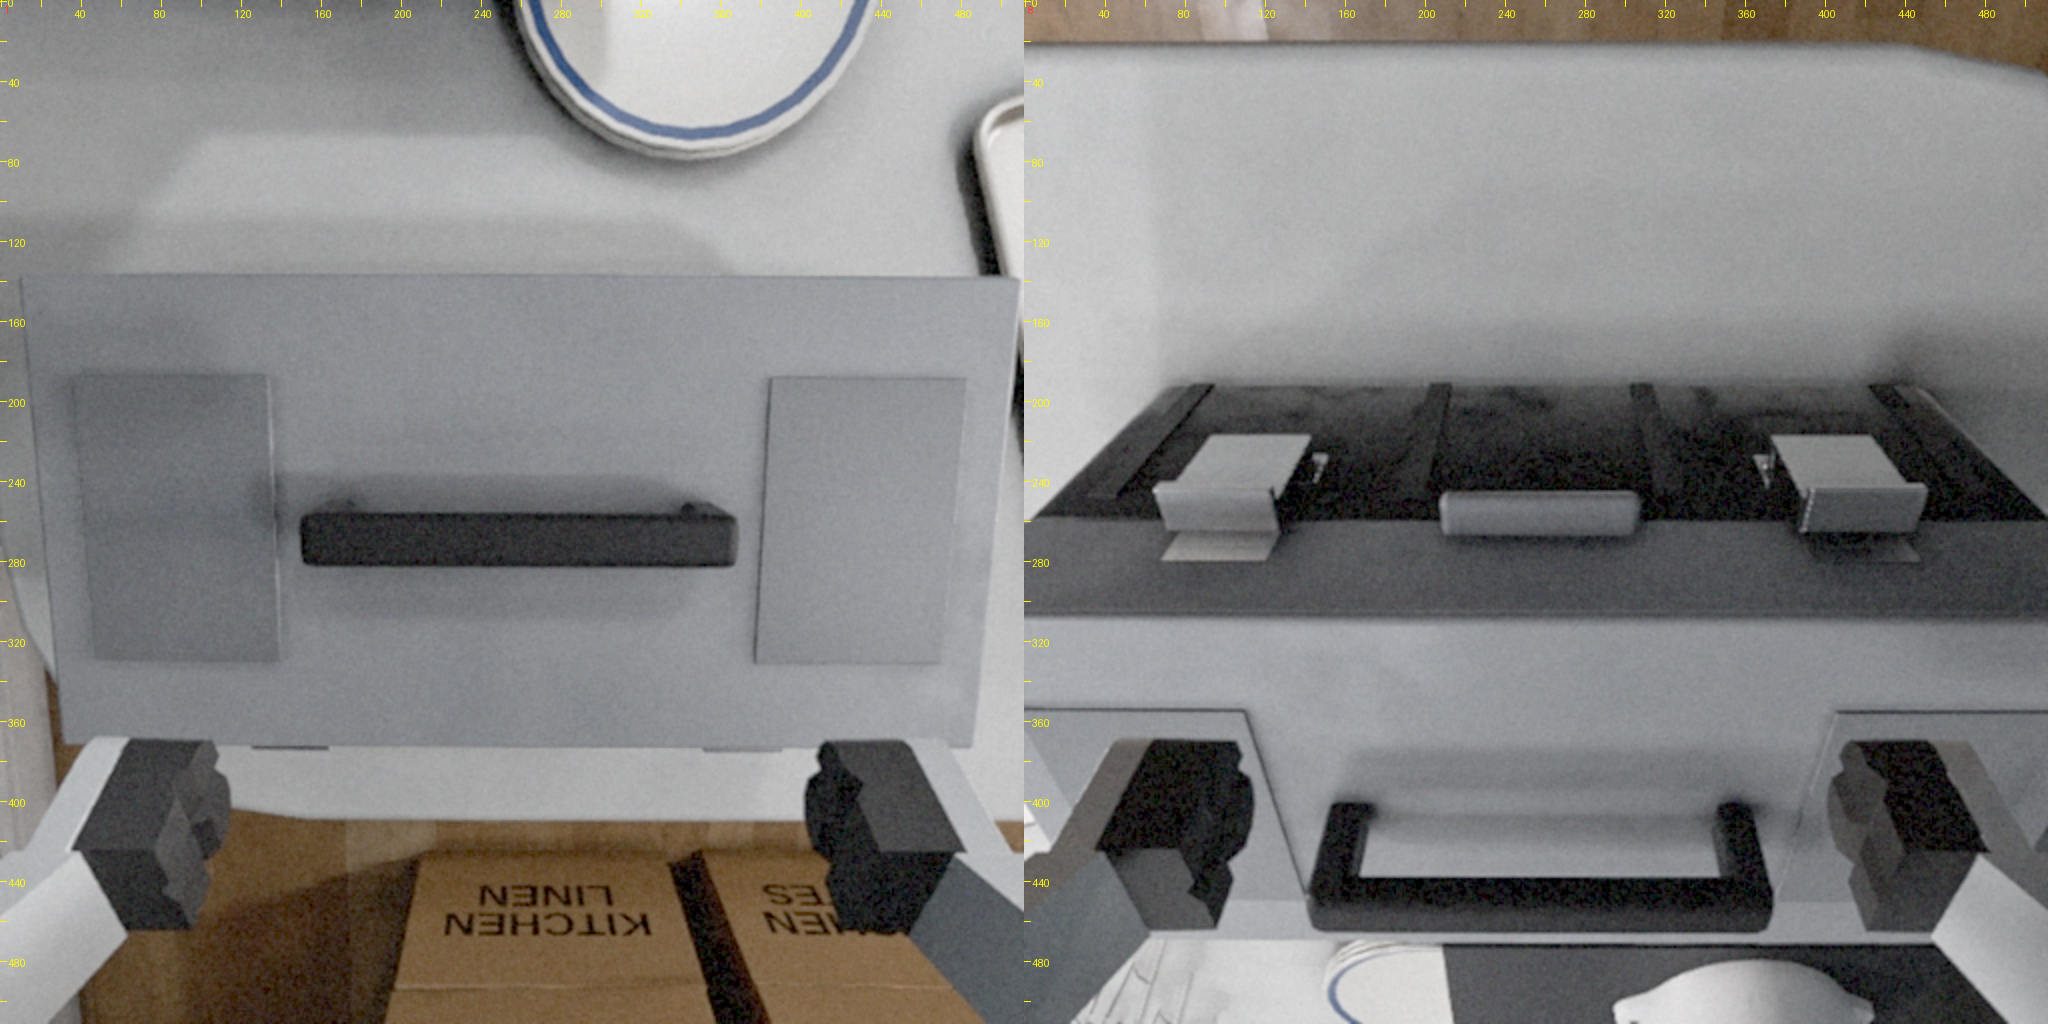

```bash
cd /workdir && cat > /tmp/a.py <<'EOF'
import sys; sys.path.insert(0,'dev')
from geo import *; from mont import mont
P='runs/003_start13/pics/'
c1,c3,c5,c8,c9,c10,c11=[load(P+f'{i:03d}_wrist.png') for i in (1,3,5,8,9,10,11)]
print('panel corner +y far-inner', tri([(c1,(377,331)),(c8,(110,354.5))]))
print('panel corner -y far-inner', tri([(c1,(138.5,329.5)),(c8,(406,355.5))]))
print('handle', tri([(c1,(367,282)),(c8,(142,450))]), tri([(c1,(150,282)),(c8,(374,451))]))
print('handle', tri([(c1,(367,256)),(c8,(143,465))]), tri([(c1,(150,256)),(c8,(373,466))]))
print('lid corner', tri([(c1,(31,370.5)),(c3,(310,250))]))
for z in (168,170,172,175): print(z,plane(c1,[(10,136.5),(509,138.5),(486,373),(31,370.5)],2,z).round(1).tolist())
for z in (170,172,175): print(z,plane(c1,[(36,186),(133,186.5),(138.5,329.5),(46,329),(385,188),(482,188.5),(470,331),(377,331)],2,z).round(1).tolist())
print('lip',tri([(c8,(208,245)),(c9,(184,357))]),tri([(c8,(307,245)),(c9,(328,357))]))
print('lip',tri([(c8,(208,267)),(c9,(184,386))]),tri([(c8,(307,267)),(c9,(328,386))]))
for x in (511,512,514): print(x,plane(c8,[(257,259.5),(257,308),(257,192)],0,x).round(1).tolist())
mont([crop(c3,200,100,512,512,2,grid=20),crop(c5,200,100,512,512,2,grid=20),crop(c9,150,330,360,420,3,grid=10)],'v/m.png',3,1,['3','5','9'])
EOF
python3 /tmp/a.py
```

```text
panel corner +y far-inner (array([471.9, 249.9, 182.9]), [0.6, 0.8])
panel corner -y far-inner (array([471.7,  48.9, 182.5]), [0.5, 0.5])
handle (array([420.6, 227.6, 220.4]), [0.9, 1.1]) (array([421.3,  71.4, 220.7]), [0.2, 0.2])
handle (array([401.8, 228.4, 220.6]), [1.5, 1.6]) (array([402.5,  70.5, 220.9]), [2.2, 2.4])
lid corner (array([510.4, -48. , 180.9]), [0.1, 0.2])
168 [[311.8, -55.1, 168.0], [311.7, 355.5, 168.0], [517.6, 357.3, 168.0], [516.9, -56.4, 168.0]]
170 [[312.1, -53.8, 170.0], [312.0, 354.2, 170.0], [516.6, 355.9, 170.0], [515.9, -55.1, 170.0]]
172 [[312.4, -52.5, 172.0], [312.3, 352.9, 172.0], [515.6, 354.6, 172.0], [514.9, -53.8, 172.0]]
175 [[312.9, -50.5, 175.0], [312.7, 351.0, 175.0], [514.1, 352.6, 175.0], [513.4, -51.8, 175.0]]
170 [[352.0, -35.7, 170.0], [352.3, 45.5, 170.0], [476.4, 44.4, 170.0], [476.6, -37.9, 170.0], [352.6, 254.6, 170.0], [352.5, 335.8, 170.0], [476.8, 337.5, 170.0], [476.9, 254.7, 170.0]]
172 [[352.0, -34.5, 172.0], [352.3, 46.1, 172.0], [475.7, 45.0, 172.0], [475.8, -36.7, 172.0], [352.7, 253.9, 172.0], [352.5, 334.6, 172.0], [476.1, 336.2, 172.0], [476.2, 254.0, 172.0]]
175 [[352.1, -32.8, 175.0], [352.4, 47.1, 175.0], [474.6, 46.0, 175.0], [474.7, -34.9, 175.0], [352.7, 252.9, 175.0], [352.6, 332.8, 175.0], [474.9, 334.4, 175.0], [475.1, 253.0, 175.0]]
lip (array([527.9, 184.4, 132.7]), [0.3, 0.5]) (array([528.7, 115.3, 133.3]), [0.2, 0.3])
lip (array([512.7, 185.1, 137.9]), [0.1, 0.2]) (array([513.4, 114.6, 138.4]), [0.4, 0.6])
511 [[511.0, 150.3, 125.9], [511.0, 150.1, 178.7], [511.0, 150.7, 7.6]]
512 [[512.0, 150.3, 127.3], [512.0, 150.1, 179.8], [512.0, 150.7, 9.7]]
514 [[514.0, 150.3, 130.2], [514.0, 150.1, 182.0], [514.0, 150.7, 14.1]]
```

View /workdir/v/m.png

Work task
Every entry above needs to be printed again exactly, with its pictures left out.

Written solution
```bash
cd /workdir && cat > /tmp/a.py <<'EOF'
import sys; sys.path.insert(0,'dev')
from geo import *; from mont import mont
P='runs/003_start13/pics/'
c1,c3,c5,c8,c9,c10,c11=[load(P+f'{i:03d}_wrist.png') for i in (1,3,5,8,9,10,11)]
print('panel corner +y far-inner', tri([(c1,(377,331)),(c8,(110,354.5))]))
print('panel corner -y far-inner', tri([(c1,(138.5,329.5)),(c8,(406,355.5))]))
print('handle', tri([(c1,(367,282)),(c8,(142,450))]), tri([(c1,(150,282)),(c8,(374,451))]))
print('handle', tri([(c1,(367,256)),(c8,(143,465))]), tri([(c1,(150,256)),(c8,(373,466))]))
print('lid corner', tri([(c1,(31,370.5)),(c3,(310,250))]))
for z in (168,170,172,175): print(z,plane(c1,[(10,136.5),(509,138.5),(486,373),(31,370.5)],2,z).round(1).tolist())
for z in (170,172,175): print(z,plane(c1,[(36,186),(133,186.5),(138.5,329.5),(46,329),(385,188),(482,188.5),(470,331),(377,331)],2,z).round(1).tolist())
print('lip',tri([(c8,(208,245)),(c9,(184,357))]),tri([(c8,(307,245)),(c9,(328,357))]))
print('lip',tri([(c8,(208,267)),(c9,(184,386))]),tri([(c8,(307,267)),(c9,(328,386))]))
for x in (511,512,514): print(x,plane(c8,[(257,259.5),(257,308),(257,192)],0,x).round(1).tolist())
mont([crop(c3,200,100,512,512,2,grid=20),crop(c5,200,100,512,512,2,grid=20),crop(c9,150,330,360,420,3,grid=10)],'v/m.png',3,1,['3','5','9'])
EOF
python3 /tmp/a.py
```

```text
panel corner +y far-inner (array([471.9, 249.9, 182.9]), [0.6, 0.8])
panel corner -y far-inner (array([471.7,  48.9, 182.5]), [0.5, 0.5])
handle (array([420.6, 227.6, 220.4]), [0.9, 1.1]) (array([421.3,  71.4, 220.7]), [0.2, 0.2])
handle (array([401.8, 228.4, 220.6]), [1.5, 1.6]) (array([402.5,  70.5, 220.9]), [2.2, 2.4])
lid corner (array([510.4, -48. , 180.9]), [0.1, 0.2])
168 [[311.8, -55.1, 168.0], [311.7, 355.5, 168.0], [517.6, 357.3, 168.0], [516.9, -56.4, 168.0]]
170 [[312.1, -53.8, 170.0], [312.0, 354.2, 170.0], [516.6, 355.9, 170.0], [515.9, -55.1, 170.0]]
172 [[312.4, -52.5, 172.0], [312.3, 352.9, 172.0], [515.6, 354.6, 172.0], [514.9, -53.8, 172.0]]
175 [[312.9, -50.5, 175.0], [312.7, 351.0, 175.0], [514.1, 352.6, 175.0], [513.4, -51.8, 175.0]]
170 [[352.0, -35.7, 170.0], [352.3, 45.5, 170.0], [476.4, 44.4, 170.0], [476.6, -37.9, 170.0], [352.6, 254.6, 170.0], [352.5, 335.8, 170.0], [476.8, 337.5, 170.0], [476.9, 254.7, 170.0]]
172 [[352.0, -34.5, 172.0], [352.3, 46.1, 172.0], [475.7, 45.0, 172.0], [475.8, -36.7, 172.0], [352.7, 253.9, 172.0], [352.5, 334.6, 172.0], [476.1, 336.2, 172.0], [476.2, 254.0, 172.0]]
175 [[352.1, -32.8, 175.0], [352.4, 47.1, 175.0], [474.6, 46.0, 175.0], [474.7, -34.9, 175.0], [352.7, 252.9, 175.0], [352.6, 332.8, 175.0], [474.9, 334.4, 175.0], [475.1, 253.0, 175.0]]
lip (array([527.9, 184.4, 132.7]), [0.3, 0.5]) (array([528.7, 115.3, 133.3]), [0.2, 0.3])
lip (array([512.7, 185.1, 137.9]), [0.1, 0.2]) (array([513.4, 114.6, 138.4]), [0.4, 0.6])
511 [[511.0, 150.3, 125.9], [511.0, 150.1, 178.7], [511.0, 150.7, 7.6]]
512 [[512.0, 150.3, 127.3], [512.0, 150.1, 179.8], [512.0, 150.7, 9.7]]
514 [[514.0, 150.3, 130.2], [514.0, 150.1, 182.0], [514.0, 150.7, 14.1]]
```

View /workdir/v/m.png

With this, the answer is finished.